But what are these two realms? There is a tradition to be found in most theologies that requires such a division. The natural realm of our mortal existence seems to be a world of space and time in which things are located. Your life will have a beginning and an end in time, as does the existence of all other things. You also have a location, although this can vary over time. And when we think of natural causes of natural events, they seem to depend importantly on these spatiotemporal locations. Causes have to be close to the effects they produce in both space and time. Perhaps they have to be co-located at the very moment the cause produces the effect.
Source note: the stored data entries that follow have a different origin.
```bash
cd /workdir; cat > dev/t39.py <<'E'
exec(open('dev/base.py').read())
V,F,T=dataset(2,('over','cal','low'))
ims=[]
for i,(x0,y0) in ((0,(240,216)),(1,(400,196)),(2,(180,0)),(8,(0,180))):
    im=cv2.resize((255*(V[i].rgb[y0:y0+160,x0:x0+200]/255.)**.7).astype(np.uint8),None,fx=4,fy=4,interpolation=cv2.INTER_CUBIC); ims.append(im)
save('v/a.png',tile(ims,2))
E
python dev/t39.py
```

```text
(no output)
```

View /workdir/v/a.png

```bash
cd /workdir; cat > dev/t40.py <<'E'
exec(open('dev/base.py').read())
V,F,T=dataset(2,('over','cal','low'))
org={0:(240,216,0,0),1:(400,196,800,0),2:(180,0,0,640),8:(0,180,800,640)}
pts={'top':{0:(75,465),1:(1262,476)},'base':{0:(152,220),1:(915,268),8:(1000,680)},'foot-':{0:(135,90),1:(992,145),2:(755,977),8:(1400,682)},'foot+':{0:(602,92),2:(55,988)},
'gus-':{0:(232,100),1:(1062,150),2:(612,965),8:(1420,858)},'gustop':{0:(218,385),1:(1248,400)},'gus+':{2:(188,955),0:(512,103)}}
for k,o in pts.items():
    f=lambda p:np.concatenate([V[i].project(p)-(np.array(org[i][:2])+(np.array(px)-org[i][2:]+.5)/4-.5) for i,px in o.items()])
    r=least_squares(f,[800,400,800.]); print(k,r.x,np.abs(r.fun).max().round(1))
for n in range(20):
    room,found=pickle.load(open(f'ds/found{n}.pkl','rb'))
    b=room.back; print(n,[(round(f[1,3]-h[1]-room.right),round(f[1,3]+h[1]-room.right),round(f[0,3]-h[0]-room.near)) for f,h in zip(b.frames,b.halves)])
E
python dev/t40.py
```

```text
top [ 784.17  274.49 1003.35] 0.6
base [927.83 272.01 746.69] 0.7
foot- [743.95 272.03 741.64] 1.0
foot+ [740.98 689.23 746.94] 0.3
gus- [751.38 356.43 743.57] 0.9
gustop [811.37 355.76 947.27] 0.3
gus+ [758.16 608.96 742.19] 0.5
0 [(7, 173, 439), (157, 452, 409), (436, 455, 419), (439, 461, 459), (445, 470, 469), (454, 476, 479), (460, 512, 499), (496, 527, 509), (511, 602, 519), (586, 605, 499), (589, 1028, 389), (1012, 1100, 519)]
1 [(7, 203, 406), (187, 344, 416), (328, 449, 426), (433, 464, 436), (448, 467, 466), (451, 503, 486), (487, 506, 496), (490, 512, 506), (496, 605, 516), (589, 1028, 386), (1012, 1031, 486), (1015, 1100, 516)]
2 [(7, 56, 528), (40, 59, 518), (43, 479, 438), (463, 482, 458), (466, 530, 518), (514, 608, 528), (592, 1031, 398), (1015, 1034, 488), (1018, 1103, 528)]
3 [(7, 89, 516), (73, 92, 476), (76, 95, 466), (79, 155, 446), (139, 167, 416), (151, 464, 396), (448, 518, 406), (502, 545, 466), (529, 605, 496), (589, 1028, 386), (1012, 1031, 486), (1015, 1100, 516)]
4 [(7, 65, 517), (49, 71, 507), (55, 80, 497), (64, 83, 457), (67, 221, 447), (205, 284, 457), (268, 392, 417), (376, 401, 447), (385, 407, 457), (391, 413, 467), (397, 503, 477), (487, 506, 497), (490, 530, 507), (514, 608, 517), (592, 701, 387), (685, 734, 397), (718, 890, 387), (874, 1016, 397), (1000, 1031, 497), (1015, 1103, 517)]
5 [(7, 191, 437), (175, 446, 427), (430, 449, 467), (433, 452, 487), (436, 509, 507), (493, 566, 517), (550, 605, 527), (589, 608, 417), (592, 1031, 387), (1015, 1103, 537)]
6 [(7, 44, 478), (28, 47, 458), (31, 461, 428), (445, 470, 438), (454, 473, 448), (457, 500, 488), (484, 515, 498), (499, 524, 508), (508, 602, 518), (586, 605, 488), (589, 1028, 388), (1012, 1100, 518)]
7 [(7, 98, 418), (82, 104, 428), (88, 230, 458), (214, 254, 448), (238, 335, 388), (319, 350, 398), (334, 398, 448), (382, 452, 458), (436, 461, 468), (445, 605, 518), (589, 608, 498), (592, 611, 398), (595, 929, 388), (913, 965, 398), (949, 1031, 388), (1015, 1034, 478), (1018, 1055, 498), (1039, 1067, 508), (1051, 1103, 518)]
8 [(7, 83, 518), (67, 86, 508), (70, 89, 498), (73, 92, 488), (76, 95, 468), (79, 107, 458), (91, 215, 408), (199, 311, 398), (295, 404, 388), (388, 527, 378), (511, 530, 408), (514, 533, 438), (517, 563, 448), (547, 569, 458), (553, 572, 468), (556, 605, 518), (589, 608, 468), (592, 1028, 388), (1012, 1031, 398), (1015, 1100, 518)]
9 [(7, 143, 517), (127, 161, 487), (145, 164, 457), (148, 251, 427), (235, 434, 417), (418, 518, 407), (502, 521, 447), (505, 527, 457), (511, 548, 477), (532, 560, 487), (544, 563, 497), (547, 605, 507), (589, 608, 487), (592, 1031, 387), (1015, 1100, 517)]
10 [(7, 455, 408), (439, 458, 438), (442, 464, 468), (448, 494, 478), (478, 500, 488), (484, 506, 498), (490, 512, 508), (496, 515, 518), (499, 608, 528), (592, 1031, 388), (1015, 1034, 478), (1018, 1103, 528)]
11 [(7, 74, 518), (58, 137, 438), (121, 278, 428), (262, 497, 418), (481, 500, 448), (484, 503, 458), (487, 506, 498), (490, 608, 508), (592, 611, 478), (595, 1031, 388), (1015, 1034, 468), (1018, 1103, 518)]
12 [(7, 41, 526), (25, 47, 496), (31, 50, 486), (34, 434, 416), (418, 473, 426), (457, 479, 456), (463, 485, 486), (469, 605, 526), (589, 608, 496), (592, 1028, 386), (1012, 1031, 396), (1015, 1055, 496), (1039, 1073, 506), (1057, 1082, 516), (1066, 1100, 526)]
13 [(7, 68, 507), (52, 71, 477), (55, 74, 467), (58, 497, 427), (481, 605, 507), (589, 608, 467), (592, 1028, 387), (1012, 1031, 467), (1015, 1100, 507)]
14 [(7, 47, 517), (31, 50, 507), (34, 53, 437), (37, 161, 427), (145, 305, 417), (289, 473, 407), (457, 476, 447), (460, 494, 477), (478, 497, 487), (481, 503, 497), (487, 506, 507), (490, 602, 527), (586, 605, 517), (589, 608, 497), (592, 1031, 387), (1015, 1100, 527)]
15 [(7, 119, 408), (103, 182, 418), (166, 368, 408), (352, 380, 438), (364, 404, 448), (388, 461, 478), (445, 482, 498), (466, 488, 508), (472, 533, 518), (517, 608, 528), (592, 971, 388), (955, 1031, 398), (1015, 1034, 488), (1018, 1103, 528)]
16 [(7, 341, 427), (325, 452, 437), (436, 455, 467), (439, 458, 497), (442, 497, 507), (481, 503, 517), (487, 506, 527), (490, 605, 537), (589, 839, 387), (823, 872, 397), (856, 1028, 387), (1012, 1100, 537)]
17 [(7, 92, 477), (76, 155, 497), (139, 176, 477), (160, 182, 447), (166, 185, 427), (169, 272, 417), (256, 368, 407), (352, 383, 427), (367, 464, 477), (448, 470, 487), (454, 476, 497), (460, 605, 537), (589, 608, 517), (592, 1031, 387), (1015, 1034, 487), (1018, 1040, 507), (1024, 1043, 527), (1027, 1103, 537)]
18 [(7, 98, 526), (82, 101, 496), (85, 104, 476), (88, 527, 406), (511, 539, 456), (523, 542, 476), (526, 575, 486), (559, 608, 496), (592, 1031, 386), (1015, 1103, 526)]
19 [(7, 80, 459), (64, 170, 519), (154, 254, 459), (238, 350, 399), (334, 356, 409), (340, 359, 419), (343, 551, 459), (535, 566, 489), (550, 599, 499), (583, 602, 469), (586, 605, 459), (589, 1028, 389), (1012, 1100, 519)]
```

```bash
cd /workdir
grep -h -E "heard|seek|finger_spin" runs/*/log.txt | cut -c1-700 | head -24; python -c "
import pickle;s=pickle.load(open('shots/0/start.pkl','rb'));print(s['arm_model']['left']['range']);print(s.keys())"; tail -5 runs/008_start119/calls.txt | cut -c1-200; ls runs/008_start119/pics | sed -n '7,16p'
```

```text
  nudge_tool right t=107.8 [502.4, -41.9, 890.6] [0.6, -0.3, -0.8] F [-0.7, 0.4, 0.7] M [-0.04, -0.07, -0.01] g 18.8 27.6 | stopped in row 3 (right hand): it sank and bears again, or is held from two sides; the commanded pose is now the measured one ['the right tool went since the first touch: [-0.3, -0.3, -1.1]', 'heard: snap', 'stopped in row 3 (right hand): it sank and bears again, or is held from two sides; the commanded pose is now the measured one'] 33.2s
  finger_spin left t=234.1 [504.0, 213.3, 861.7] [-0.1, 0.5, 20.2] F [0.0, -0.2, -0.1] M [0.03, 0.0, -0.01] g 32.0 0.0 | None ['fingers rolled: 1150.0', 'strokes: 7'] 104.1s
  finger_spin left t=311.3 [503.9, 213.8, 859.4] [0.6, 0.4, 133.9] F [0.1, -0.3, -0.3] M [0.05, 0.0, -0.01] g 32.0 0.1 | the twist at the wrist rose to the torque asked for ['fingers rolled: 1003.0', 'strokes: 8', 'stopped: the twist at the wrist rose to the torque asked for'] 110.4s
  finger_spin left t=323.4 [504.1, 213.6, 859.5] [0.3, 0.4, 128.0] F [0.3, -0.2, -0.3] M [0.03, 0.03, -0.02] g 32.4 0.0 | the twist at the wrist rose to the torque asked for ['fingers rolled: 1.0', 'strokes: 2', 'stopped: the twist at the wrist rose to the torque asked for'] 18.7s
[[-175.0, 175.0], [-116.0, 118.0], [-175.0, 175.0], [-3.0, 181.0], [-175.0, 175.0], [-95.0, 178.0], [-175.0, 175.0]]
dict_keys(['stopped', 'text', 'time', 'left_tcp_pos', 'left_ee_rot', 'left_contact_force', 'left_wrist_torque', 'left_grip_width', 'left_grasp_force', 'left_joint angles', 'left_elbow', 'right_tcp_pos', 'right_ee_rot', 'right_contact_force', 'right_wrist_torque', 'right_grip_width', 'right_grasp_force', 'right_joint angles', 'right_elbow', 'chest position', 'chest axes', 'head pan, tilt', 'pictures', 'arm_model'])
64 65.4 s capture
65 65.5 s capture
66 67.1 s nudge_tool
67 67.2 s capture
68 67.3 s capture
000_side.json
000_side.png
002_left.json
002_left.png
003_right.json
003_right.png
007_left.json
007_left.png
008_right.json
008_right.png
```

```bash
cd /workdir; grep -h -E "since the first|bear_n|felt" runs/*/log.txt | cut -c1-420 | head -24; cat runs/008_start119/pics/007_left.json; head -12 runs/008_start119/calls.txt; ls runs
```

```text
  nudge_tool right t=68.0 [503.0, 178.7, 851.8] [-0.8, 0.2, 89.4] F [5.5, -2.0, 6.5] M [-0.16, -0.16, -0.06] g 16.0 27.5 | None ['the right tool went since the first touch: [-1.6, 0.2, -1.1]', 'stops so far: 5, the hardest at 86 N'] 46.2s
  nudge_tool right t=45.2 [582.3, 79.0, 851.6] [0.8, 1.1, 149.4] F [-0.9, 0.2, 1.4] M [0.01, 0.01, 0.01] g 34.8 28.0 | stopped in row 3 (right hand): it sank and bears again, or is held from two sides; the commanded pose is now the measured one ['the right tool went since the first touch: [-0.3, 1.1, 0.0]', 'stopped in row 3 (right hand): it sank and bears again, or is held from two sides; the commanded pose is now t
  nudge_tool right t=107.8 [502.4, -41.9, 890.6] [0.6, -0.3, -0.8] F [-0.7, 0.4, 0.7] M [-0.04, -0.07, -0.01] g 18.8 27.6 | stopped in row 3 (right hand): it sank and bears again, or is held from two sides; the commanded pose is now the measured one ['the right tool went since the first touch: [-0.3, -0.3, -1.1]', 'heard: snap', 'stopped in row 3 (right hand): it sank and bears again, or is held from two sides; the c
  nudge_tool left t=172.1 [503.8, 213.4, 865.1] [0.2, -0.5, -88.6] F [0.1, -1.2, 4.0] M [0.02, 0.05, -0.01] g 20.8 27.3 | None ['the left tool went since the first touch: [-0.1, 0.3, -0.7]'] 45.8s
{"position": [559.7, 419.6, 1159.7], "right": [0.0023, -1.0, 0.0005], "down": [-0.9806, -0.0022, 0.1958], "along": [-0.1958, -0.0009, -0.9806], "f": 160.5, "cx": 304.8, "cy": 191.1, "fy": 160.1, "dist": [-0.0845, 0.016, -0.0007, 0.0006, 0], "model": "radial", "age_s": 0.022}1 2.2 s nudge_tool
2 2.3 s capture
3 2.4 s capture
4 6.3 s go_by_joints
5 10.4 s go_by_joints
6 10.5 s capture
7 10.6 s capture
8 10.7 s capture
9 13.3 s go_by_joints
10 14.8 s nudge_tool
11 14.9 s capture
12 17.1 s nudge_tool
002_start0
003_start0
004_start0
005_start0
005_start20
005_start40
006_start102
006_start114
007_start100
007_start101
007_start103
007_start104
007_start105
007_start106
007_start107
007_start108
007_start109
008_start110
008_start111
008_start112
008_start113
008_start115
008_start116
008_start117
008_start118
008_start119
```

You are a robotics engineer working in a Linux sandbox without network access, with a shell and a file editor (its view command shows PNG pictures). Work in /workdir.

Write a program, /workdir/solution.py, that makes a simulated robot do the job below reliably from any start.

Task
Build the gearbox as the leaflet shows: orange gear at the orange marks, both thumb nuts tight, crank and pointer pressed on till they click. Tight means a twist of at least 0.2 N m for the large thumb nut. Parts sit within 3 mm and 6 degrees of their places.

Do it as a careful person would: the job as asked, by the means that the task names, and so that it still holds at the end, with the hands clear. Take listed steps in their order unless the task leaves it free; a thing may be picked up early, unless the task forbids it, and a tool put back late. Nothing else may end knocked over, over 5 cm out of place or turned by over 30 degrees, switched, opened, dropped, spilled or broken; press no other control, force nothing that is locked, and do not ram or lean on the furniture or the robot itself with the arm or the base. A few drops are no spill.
The supernatural realm, as religions typically depict it, stands outside of space and time. It is rarely understood as containing any physical things at all, so they don’t need to be in space. We might think of such a realm as the spirit world, for this is where spirits and all things spiritual sit. God, angels and ghosts have no bodies and so no spatiotemporal aspect, which is what allows us to think of this as a form of infinite existence or immortality. Interestingly, some think numbers and other mathematical objects are outside of space and time so not really part of the natural realm. This is why Plato allowed them an eternal existence in the realm of the Forms, along with other things such as the perfect triangle.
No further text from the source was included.